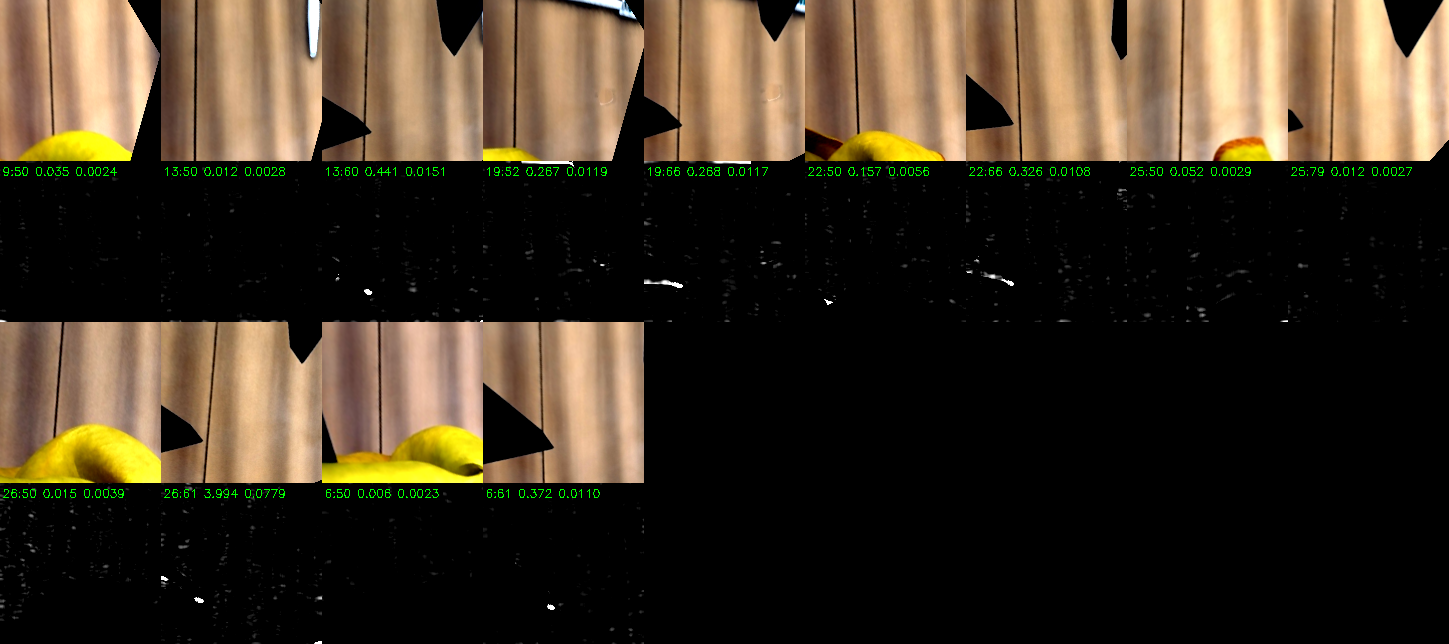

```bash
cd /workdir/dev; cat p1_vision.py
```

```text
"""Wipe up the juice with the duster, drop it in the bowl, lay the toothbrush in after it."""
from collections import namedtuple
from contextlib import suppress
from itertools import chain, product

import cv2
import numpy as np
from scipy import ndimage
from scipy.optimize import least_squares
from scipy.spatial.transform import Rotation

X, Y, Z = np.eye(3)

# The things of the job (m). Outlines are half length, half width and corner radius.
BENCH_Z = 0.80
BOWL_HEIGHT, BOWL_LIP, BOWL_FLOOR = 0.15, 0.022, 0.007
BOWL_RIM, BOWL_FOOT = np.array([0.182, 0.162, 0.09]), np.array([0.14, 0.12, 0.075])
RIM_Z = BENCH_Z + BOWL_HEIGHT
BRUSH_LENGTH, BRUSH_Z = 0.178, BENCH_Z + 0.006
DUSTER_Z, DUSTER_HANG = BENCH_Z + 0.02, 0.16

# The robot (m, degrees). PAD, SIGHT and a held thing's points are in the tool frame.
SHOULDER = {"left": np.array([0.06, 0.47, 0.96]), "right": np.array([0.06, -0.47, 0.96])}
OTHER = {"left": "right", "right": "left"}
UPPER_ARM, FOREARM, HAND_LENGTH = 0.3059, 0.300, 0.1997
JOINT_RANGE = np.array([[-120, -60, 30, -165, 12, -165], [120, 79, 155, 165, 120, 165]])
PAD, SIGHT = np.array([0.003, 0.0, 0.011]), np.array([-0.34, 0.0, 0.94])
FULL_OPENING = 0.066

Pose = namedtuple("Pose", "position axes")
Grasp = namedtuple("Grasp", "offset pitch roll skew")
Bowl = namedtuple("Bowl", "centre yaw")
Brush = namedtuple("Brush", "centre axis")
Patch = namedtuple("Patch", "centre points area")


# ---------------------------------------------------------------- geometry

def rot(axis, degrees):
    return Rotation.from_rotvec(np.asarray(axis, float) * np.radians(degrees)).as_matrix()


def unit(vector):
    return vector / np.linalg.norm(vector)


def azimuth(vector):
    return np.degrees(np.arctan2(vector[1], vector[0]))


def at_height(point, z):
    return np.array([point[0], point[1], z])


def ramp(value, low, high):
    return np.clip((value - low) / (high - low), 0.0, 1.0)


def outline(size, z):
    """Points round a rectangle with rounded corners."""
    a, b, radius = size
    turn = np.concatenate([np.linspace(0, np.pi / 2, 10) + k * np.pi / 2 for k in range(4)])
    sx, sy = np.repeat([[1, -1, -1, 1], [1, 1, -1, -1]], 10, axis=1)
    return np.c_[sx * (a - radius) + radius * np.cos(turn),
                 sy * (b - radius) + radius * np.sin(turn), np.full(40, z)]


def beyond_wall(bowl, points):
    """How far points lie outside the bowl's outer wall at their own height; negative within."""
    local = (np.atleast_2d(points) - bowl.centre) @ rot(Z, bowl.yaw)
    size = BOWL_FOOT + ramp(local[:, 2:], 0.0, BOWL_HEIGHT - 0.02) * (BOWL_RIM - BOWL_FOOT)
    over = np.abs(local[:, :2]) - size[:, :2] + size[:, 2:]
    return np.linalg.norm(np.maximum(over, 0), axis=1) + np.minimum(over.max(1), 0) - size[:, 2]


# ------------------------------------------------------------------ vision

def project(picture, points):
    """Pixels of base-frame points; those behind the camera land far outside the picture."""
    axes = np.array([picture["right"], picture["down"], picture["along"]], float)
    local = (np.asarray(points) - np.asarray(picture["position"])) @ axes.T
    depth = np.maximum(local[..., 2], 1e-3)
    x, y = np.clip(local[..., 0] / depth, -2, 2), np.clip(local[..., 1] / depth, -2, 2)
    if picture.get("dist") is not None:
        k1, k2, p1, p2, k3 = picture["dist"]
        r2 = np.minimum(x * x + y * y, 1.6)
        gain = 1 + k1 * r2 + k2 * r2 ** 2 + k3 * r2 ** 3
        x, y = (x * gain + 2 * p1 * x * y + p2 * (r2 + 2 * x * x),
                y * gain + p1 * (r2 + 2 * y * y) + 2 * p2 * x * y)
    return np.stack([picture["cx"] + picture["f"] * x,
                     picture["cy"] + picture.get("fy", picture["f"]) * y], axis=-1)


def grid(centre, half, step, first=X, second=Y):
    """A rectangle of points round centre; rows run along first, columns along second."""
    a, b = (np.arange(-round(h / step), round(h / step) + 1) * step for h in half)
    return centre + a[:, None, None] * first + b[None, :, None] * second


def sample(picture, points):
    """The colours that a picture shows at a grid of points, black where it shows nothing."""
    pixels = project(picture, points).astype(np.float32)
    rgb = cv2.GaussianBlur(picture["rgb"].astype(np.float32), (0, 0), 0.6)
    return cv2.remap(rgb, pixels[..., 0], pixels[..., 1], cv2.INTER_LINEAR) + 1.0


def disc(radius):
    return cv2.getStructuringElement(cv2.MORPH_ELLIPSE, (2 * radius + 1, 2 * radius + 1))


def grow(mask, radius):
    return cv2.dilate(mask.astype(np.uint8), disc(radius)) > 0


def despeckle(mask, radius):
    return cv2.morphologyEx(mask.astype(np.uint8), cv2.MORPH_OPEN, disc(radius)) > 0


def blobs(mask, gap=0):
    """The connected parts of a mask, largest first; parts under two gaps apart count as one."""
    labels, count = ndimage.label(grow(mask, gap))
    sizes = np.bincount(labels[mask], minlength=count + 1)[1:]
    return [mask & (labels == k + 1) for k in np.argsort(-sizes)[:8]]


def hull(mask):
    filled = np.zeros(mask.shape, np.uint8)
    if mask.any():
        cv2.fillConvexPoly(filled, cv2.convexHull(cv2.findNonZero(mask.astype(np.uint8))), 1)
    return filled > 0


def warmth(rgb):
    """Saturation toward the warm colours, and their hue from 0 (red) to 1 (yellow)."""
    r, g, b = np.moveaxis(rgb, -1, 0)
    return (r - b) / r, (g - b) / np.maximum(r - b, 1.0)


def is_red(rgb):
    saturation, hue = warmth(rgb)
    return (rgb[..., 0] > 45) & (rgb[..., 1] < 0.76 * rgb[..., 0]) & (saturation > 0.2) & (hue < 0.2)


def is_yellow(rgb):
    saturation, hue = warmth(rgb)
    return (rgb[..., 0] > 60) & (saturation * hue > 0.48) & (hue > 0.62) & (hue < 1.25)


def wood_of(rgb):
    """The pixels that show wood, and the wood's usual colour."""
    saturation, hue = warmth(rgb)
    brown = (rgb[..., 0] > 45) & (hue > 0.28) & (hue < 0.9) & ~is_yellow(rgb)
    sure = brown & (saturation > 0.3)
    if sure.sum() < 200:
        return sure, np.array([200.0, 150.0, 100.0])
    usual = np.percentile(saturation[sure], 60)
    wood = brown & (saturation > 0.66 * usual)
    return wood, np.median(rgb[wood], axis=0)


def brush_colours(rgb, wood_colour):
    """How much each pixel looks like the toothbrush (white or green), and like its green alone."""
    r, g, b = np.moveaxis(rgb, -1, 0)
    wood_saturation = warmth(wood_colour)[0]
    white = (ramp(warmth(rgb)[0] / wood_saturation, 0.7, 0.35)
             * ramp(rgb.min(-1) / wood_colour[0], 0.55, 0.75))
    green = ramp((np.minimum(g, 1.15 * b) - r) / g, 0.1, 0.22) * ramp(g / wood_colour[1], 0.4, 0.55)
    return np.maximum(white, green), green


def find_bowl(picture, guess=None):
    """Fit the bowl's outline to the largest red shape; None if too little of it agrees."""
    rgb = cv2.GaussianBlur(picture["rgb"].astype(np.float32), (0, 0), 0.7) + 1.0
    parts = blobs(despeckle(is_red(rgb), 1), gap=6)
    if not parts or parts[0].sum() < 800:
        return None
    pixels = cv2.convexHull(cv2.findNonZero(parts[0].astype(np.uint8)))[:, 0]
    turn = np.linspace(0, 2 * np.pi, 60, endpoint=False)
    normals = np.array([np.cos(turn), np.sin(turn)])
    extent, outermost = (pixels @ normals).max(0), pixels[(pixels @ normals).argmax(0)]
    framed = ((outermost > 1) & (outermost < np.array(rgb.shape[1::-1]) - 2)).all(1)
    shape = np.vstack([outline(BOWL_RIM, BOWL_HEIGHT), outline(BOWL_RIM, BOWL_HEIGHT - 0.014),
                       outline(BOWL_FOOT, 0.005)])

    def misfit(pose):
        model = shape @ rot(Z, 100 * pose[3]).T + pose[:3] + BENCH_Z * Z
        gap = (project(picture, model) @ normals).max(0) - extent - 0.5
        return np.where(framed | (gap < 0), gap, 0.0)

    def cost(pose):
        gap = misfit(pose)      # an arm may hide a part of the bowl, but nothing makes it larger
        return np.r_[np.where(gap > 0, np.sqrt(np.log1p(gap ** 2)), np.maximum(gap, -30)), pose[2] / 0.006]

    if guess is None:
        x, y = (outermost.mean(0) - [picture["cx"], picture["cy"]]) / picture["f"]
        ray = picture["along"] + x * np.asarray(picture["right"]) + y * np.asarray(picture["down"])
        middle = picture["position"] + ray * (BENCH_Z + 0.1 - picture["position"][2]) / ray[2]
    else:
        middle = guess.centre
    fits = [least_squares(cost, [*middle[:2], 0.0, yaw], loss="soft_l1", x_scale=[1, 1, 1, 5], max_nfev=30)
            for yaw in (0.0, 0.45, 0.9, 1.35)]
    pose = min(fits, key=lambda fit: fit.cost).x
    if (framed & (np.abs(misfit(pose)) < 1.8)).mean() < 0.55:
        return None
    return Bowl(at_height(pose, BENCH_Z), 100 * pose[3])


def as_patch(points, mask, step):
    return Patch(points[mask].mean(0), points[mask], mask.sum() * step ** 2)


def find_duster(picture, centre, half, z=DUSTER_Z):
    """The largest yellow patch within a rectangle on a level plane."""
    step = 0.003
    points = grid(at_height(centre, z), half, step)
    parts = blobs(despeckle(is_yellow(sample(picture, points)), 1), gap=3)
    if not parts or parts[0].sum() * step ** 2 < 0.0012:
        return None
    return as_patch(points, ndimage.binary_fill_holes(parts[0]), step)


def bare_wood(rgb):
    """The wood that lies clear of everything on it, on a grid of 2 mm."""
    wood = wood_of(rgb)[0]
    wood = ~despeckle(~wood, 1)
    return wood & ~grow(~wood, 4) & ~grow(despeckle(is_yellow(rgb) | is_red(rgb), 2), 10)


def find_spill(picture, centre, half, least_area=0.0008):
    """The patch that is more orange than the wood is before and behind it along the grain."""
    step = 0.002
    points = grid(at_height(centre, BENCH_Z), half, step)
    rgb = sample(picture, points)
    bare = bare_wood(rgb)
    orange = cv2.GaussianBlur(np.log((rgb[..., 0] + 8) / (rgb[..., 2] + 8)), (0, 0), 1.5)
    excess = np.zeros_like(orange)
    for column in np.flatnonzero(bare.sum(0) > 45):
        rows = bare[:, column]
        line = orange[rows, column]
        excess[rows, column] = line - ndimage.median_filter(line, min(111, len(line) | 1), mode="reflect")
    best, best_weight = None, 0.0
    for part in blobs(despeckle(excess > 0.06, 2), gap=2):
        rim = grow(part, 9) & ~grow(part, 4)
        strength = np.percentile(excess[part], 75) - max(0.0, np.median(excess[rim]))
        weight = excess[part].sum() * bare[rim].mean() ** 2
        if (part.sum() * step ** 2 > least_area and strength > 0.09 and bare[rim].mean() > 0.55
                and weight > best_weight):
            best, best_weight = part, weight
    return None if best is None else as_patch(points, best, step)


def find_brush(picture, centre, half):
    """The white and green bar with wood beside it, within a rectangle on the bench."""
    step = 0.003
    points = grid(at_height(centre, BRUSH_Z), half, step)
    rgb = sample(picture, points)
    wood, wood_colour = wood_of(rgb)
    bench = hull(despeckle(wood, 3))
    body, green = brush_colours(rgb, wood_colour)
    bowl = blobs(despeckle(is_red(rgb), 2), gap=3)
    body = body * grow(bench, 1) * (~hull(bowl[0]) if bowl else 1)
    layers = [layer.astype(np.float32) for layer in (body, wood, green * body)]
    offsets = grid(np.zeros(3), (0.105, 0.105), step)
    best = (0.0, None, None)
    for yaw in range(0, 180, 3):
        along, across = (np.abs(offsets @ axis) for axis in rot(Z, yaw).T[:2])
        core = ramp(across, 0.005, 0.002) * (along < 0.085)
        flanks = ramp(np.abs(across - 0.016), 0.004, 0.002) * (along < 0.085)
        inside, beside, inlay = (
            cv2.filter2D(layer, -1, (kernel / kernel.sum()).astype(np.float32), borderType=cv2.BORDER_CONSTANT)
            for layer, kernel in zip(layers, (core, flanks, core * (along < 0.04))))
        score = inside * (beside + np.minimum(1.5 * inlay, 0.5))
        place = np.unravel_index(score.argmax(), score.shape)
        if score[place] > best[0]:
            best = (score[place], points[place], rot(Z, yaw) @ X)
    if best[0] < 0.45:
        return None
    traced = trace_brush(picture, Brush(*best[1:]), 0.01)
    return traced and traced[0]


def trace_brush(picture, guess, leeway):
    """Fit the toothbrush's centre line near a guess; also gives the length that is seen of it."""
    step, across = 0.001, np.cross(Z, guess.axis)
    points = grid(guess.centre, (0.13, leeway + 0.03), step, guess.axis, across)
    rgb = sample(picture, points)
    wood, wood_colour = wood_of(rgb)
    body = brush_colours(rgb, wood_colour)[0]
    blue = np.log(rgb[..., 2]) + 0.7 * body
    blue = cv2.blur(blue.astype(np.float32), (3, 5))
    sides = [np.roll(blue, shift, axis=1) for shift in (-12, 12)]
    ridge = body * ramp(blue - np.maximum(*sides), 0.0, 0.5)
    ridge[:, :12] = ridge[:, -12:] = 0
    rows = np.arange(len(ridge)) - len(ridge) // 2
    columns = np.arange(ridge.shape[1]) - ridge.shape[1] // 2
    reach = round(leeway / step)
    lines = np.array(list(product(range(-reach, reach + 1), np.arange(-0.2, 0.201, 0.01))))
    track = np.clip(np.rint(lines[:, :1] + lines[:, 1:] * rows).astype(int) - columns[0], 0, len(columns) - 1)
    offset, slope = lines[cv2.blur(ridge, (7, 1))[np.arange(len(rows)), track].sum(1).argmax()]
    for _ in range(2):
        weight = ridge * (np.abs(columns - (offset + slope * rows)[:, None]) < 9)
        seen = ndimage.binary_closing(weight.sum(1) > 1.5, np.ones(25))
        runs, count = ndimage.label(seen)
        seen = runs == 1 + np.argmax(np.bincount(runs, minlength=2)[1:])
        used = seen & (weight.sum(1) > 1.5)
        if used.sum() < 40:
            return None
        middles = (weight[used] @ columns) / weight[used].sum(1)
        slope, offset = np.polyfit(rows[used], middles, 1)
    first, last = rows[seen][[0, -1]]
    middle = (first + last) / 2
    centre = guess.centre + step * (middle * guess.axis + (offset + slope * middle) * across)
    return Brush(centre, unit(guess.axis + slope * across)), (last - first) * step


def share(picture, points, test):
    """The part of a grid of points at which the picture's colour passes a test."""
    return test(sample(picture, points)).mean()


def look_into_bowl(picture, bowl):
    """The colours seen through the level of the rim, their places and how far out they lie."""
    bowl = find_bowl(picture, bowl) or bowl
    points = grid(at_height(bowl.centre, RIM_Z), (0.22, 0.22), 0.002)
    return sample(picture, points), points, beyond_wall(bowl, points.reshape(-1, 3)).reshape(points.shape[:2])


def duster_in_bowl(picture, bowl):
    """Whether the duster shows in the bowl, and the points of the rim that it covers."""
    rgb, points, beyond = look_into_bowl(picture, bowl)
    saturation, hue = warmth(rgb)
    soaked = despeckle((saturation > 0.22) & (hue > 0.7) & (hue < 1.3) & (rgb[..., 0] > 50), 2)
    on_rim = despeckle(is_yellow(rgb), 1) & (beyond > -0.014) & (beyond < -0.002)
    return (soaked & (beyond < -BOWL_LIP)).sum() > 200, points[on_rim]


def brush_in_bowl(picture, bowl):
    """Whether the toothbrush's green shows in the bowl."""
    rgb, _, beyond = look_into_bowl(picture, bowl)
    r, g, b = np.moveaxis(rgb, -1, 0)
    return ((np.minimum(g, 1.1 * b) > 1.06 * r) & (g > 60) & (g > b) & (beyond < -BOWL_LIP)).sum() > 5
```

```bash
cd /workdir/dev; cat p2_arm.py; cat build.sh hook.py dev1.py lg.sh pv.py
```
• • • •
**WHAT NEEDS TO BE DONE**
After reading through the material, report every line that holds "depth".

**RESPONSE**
    depth = np.maximum(local[..., 2], 1e-3)
    x, y = np.clip(local[..., 0] / depth, -2, 2), np.clip(local[..., 1] / depth, -2, 2)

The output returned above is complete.